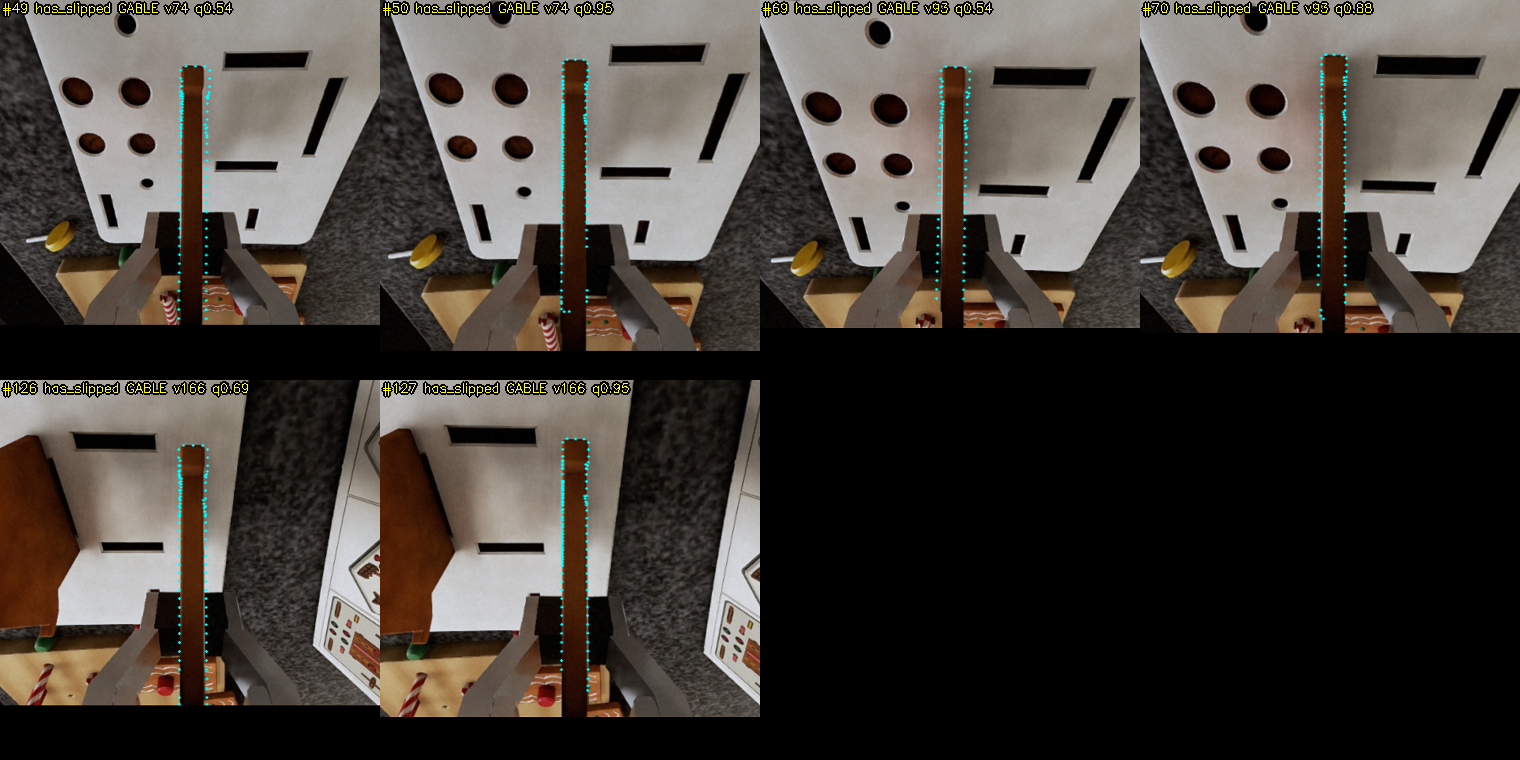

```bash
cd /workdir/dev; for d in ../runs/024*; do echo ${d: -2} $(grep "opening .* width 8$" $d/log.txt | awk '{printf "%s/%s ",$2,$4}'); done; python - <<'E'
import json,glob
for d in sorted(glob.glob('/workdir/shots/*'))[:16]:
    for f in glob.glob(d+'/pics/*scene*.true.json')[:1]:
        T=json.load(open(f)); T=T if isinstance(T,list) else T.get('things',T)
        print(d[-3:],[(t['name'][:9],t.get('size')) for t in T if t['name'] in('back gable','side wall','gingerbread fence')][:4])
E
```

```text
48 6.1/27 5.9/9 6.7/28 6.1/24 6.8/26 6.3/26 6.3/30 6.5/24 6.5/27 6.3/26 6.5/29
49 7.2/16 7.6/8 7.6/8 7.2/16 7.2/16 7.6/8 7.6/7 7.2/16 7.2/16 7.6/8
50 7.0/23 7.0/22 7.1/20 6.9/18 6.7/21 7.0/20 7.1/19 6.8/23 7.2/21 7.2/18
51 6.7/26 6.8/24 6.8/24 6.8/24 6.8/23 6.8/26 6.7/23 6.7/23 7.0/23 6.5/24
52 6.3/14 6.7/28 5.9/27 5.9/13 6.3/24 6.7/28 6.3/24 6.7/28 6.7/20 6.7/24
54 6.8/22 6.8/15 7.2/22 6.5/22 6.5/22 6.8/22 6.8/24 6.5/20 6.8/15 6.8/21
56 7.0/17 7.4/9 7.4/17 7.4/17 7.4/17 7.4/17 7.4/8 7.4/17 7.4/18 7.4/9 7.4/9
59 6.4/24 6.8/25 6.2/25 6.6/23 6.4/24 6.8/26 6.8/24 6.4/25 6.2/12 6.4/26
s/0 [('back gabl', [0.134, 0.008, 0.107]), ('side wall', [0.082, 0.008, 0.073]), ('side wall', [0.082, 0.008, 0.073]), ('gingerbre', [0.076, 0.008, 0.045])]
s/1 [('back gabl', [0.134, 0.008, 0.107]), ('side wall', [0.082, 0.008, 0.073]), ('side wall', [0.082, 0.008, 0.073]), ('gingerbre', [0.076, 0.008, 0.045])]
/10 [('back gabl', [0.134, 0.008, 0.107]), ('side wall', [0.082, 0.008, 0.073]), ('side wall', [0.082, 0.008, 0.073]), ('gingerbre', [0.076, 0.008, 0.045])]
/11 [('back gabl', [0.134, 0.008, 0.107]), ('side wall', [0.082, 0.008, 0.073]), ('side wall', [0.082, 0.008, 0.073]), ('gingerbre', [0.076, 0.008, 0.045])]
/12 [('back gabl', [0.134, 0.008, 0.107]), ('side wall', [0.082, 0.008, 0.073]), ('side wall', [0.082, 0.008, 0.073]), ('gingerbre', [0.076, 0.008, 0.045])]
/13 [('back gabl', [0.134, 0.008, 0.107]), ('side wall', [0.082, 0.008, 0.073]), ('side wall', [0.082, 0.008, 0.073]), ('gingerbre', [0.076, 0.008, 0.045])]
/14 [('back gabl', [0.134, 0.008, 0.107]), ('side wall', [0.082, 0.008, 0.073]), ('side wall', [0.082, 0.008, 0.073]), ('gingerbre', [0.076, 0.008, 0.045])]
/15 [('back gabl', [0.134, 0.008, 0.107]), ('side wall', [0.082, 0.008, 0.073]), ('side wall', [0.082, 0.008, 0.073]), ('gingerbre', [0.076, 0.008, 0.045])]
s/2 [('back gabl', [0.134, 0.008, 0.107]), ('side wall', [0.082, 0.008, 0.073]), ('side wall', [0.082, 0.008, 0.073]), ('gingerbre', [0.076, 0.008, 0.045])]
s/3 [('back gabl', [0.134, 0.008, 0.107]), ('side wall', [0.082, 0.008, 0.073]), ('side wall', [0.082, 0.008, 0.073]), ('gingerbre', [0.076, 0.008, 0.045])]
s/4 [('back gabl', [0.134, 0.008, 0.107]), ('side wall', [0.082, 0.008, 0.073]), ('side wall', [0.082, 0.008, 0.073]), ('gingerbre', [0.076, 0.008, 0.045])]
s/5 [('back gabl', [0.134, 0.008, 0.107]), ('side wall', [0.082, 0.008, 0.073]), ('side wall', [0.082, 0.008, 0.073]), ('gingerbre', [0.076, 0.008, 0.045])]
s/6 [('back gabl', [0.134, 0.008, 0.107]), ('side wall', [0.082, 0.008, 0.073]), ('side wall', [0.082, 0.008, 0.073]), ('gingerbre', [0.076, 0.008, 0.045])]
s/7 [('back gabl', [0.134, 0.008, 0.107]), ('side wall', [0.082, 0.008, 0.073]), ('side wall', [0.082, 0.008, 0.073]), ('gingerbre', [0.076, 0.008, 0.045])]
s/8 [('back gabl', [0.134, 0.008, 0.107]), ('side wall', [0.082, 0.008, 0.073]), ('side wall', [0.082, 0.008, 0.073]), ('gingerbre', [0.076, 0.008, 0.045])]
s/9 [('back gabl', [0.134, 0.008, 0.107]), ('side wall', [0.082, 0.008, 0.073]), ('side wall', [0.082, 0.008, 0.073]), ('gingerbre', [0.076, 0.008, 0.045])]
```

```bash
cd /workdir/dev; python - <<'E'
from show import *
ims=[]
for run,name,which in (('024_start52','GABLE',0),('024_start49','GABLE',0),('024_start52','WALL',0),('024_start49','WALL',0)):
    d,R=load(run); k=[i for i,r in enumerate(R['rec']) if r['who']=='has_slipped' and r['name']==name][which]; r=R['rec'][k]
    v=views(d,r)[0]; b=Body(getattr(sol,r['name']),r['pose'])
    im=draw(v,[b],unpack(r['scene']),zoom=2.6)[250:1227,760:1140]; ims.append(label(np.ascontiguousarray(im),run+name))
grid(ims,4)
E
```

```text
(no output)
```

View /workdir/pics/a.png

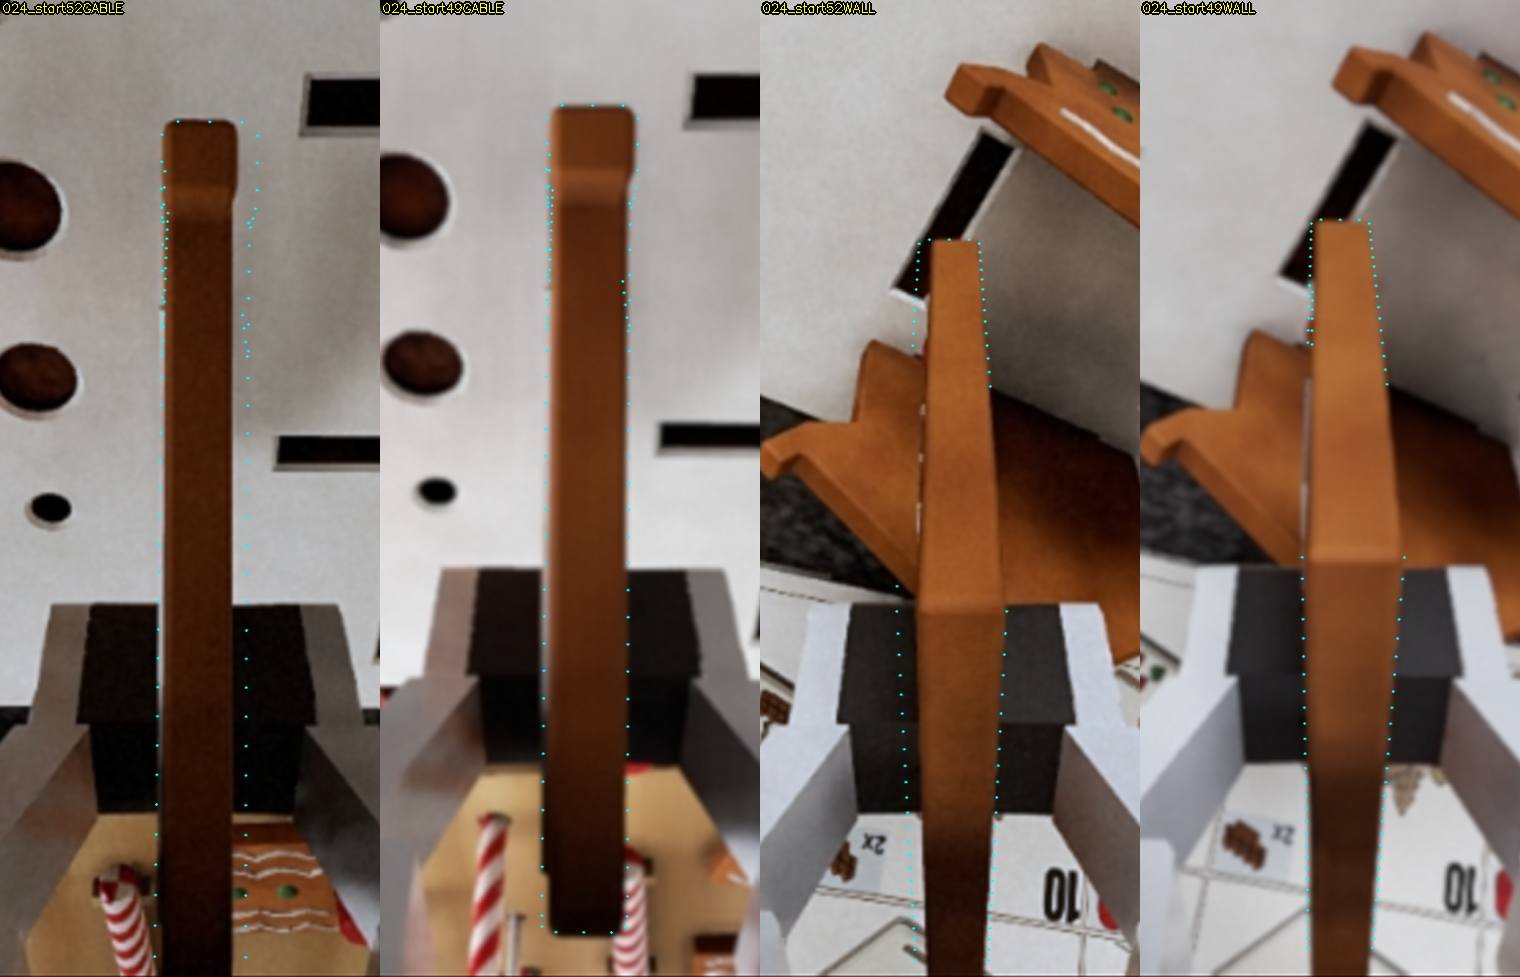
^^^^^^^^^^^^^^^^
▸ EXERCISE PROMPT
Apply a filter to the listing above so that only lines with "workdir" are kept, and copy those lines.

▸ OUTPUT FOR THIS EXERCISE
cd /workdir/dev; for d in ../runs/024*; do echo ${d: -2} $(grep "opening .* width 8$" $d/log.txt | awk '{printf "%s/%s ",$2,$4}'); done; python - <<'E'
for d in sorted(glob.glob('/workdir/shots/*'))[:16]:
cd /workdir/dev; python - <<'E'
View /workdir/pics/a.png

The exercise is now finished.